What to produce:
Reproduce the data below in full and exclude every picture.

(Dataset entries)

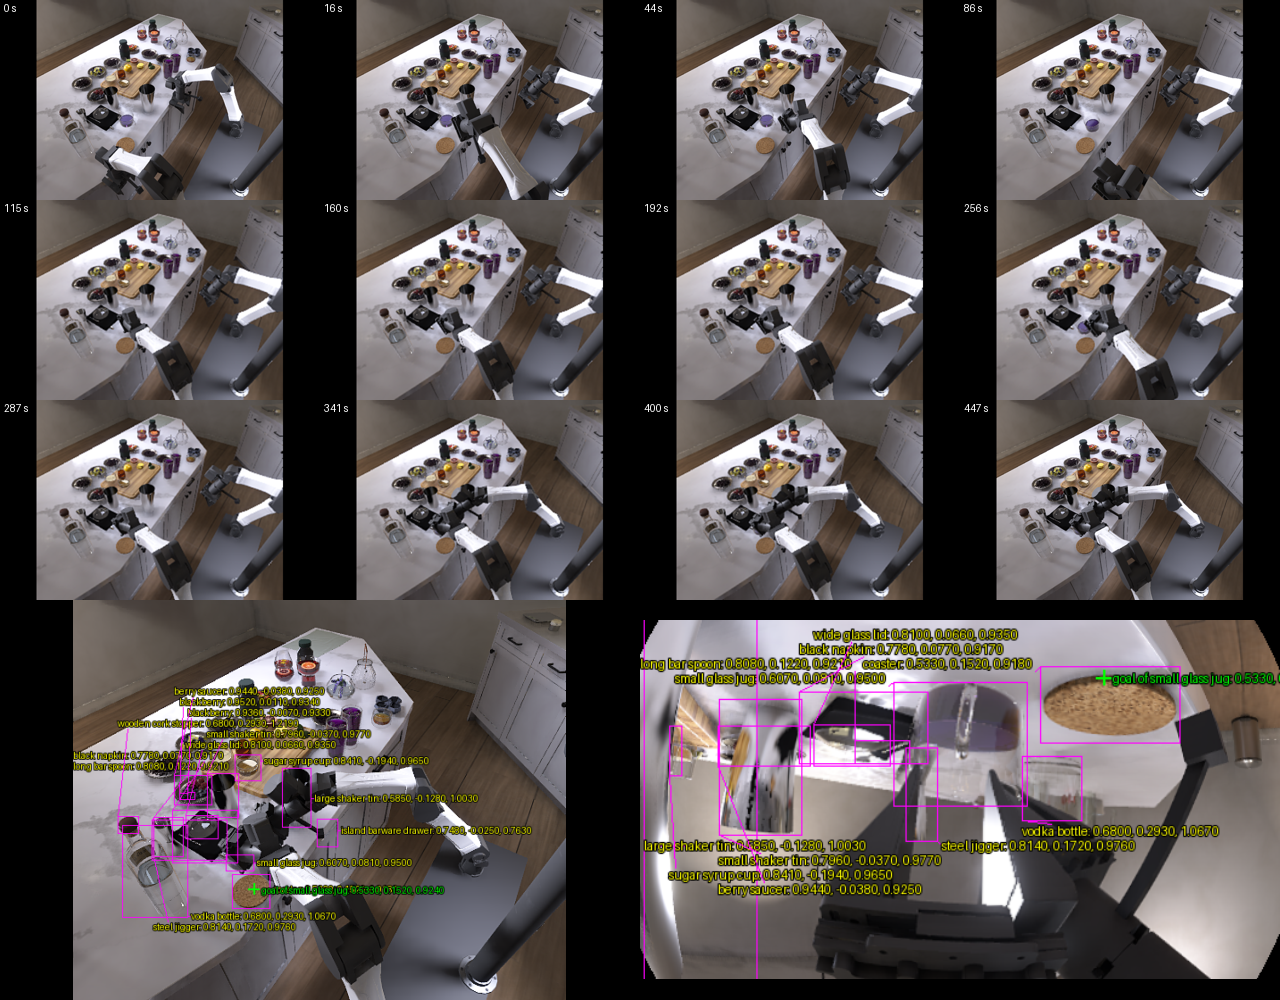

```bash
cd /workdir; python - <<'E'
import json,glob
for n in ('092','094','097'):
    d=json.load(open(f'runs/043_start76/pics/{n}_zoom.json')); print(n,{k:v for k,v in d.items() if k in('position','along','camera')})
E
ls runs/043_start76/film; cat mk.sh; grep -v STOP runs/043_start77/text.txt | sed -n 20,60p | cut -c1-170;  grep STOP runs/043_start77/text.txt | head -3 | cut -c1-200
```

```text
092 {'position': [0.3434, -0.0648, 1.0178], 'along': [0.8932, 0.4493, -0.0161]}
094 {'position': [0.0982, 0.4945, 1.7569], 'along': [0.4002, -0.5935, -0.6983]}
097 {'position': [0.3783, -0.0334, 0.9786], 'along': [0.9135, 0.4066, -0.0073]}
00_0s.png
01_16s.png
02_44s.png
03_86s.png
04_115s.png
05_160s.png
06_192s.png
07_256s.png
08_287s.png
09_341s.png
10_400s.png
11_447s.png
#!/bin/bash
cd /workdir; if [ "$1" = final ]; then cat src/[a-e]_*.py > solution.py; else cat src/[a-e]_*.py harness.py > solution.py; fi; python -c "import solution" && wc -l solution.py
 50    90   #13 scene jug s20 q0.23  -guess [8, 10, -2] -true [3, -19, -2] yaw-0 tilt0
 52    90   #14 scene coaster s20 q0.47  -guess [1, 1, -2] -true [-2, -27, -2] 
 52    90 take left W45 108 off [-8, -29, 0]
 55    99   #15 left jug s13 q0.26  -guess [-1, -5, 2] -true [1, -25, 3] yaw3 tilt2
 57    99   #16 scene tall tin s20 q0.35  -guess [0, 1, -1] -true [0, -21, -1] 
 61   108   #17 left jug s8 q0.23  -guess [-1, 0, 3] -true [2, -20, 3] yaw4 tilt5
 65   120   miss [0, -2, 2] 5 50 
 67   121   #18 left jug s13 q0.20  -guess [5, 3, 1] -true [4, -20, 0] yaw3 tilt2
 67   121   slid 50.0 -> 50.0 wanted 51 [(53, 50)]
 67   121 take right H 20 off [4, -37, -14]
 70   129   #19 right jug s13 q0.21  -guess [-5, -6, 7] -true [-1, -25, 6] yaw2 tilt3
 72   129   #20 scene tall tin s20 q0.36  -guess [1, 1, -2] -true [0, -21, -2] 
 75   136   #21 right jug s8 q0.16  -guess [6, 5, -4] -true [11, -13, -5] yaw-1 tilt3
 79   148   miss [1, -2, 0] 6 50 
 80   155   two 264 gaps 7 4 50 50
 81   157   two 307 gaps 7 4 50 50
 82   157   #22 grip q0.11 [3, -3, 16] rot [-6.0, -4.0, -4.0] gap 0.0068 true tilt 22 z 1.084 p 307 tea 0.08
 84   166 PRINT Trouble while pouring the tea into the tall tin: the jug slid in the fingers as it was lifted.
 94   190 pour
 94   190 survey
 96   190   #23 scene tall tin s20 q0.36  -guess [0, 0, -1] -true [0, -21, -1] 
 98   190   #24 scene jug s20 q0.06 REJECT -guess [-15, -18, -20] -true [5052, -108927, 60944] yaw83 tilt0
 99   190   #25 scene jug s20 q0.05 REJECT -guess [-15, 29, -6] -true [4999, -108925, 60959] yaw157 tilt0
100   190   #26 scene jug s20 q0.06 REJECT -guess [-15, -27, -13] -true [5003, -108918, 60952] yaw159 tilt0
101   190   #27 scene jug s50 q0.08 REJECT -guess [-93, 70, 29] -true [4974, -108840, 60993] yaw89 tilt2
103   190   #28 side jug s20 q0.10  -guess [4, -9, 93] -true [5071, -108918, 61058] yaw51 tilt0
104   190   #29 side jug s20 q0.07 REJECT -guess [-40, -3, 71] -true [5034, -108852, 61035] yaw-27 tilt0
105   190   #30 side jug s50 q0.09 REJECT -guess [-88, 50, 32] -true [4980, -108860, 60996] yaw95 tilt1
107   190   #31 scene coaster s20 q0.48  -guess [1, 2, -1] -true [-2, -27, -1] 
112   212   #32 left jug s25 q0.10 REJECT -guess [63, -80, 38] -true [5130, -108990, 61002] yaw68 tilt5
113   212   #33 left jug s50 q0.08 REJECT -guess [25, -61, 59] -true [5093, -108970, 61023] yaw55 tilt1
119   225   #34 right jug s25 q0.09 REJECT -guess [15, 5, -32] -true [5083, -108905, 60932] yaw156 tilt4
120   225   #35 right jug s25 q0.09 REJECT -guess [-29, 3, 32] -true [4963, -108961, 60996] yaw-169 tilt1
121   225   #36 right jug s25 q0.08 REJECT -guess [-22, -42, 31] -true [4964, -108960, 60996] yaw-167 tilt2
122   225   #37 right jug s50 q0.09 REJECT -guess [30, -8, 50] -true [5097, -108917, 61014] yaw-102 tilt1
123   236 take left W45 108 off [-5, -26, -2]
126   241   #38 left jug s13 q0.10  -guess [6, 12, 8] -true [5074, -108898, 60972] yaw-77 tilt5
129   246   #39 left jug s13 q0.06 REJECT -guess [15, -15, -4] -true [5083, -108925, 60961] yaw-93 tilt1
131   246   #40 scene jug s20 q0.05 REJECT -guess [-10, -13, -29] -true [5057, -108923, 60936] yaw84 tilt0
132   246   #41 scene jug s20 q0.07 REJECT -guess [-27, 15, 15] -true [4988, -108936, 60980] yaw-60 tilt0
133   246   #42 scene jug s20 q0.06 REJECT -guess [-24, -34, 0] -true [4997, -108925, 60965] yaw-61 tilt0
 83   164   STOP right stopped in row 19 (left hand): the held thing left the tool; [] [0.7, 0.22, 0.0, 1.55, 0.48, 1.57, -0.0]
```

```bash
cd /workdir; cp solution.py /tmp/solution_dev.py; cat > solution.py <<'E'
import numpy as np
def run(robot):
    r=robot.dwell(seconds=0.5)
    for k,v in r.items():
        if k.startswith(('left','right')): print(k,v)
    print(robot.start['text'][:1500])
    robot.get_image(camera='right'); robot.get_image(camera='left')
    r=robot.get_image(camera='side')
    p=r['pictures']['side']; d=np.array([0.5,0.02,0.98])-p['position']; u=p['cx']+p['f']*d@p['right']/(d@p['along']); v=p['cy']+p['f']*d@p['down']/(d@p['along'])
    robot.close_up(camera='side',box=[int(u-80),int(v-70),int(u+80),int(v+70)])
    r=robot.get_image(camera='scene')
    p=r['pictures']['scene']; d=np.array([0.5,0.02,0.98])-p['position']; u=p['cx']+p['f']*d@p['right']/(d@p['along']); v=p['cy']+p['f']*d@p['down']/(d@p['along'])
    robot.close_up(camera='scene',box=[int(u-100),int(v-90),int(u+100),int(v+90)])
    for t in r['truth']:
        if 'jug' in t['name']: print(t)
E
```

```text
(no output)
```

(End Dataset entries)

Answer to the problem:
```bash
cd /workdir; python - <<'E'
import json,glob
for n in ('092','094','097'):
    d=json.load(open(f'runs/043_start76/pics/{n}_zoom.json')); print(n,{k:v for k,v in d.items() if k in('position','along','camera')})
E
ls runs/043_start76/film; cat mk.sh; grep -v STOP runs/043_start77/text.txt | sed -n 20,60p | cut -c1-170;  grep STOP runs/043_start77/text.txt | head -3 | cut -c1-200
```

```text
092 {'position': [0.3434, -0.0648, 1.0178], 'along': [0.8932, 0.4493, -0.0161]}
094 {'position': [0.0982, 0.4945, 1.7569], 'along': [0.4002, -0.5935, -0.6983]}
097 {'position': [0.3783, -0.0334, 0.9786], 'along': [0.9135, 0.4066, -0.0073]}
00_0s.png
01_16s.png
02_44s.png
03_86s.png
04_115s.png
05_160s.png
06_192s.png
07_256s.png
08_287s.png
09_341s.png
10_400s.png
11_447s.png
#!/bin/bash
cd /workdir; if [ "$1" = final ]; then cat src/[a-e]_*.py > solution.py; else cat src/[a-e]_*.py harness.py > solution.py; fi; python -c "import solution" && wc -l solution.py
 50    90   #13 scene jug s20 q0.23  -guess [8, 10, -2] -true [3, -19, -2] yaw-0 tilt0
 52    90   #14 scene coaster s20 q0.47  -guess [1, 1, -2] -true [-2, -27, -2] 
 52    90 take left W45 108 off [-8, -29, 0]
 55    99   #15 left jug s13 q0.26  -guess [-1, -5, 2] -true [1, -25, 3] yaw3 tilt2
 57    99   #16 scene tall tin s20 q0.35  -guess [0, 1, -1] -true [0, -21, -1] 
 61   108   #17 left jug s8 q0.23  -guess [-1, 0, 3] -true [2, -20, 3] yaw4 tilt5
 65   120   miss [0, -2, 2] 5 50 
 67   121   #18 left jug s13 q0.20  -guess [5, 3, 1] -true [4, -20, 0] yaw3 tilt2
 67   121   slid 50.0 -> 50.0 wanted 51 [(53, 50)]
 67   121 take right H 20 off [4, -37, -14]
 70   129   #19 right jug s13 q0.21  -guess [-5, -6, 7] -true [-1, -25, 6] yaw2 tilt3
 72   129   #20 scene tall tin s20 q0.36  -guess [1, 1, -2] -true [0, -21, -2] 
 75   136   #21 right jug s8 q0.16  -guess [6, 5, -4] -true [11, -13, -5] yaw-1 tilt3
 79   148   miss [1, -2, 0] 6 50 
 80   155   two 264 gaps 7 4 50 50
 81   157   two 307 gaps 7 4 50 50
 82   157   #22 grip q0.11 [3, -3, 16] rot [-6.0, -4.0, -4.0] gap 0.0068 true tilt 22 z 1.084 p 307 tea 0.08
 84   166 PRINT Trouble while pouring the tea into the tall tin: the jug slid in the fingers as it was lifted.
 94   190 pour
 94   190 survey
 96   190   #23 scene tall tin s20 q0.36  -guess [0, 0, -1] -true [0, -21, -1] 
 98   190   #24 scene jug s20 q0.06 REJECT -guess [-15, -18, -20] -true [5052, -108927, 60944] yaw83 tilt0
 99   190   #25 scene jug s20 q0.05 REJECT -guess [-15, 29, -6] -true [4999, -108925, 60959] yaw157 tilt0
100   190   #26 scene jug s20 q0.06 REJECT -guess [-15, -27, -13] -true [5003, -108918, 60952] yaw159 tilt0
101   190   #27 scene jug s50 q0.08 REJECT -guess [-93, 70, 29] -true [4974, -108840, 60993] yaw89 tilt2
103   190   #28 side jug s20 q0.10  -guess [4, -9, 93] -true [5071, -108918, 61058] yaw51 tilt0
104   190   #29 side jug s20 q0.07 REJECT -guess [-40, -3, 71] -true [5034, -108852, 61035] yaw-27 tilt0
105   190   #30 side jug s50 q0.09 REJECT -guess [-88, 50, 32] -true [4980, -108860, 60996] yaw95 tilt1
107   190   #31 scene coaster s20 q0.48  -guess [1, 2, -1] -true [-2, -27, -1] 
112   212   #32 left jug s25 q0.10 REJECT -guess [63, -80, 38] -true [5130, -108990, 61002] yaw68 tilt5
113   212   #33 left jug s50 q0.08 REJECT -guess [25, -61, 59] -true [5093, -108970, 61023] yaw55 tilt1
119   225   #34 right jug s25 q0.09 REJECT -guess [15, 5, -32] -true [5083, -108905, 60932] yaw156 tilt4
120   225   #35 right jug s25 q0.09 REJECT -guess [-29, 3, 32] -true [4963, -108961, 60996] yaw-169 tilt1
121   225   #36 right jug s25 q0.08 REJECT -guess [-22, -42, 31] -true [4964, -108960, 60996] yaw-167 tilt2
122   225   #37 right jug s50 q0.09 REJECT -guess [30, -8, 50] -true [5097, -108917, 61014] yaw-102 tilt1
123   236 take left W45 108 off [-5, -26, -2]
126   241   #38 left jug s13 q0.10  -guess [6, 12, 8] -true [5074, -108898, 60972] yaw-77 tilt5
129   246   #39 left jug s13 q0.06 REJECT -guess [15, -15, -4] -true [5083, -108925, 60961] yaw-93 tilt1
131   246   #40 scene jug s20 q0.05 REJECT -guess [-10, -13, -29] -true [5057, -108923, 60936] yaw84 tilt0
132   246   #41 scene jug s20 q0.07 REJECT -guess [-27, 15, 15] -true [4988, -108936, 60980] yaw-60 tilt0
133   246   #42 scene jug s20 q0.06 REJECT -guess [-24, -34, 0] -true [4997, -108925, 60965] yaw-61 tilt0
 83   164   STOP right stopped in row 19 (left hand): the held thing left the tool; [] [0.7, 0.22, 0.0, 1.55, 0.48, 1.57, -0.0]
```

```bash
cd /workdir; cp solution.py /tmp/solution_dev.py; cat > solution.py <<'E'
import numpy as np
def run(robot):
    r=robot.dwell(seconds=0.5)
    for k,v in r.items():
        if k.startswith(('left','right')): print(k,v)
    print(robot.start['text'][:1500])
    robot.get_image(camera='right'); robot.get_image(camera='left')
    r=robot.get_image(camera='side')
    p=r['pictures']['side']; d=np.array([0.5,0.02,0.98])-p['position']; u=p['cx']+p['f']*d@p['right']/(d@p['along']); v=p['cy']+p['f']*d@p['down']/(d@p['along'])
    robot.close_up(camera='side',box=[int(u-80),int(v-70),int(u+80),int(v+70)])
    r=robot.get_image(camera='scene')
    p=r['pictures']['scene']; d=np.array([0.5,0.02,0.98])-p['position']; u=p['cx']+p['f']*d@p['right']/(d@p['along']); v=p['cy']+p['f']*d@p['down']/(d@p['along'])
    robot.close_up(camera='scene',box=[int(u-100),int(v-90),int(u+100),int(v+90)])
    for t in r['truth']:
        if 'jug' in t['name']: print(t)
E
```

```text
(no output)
```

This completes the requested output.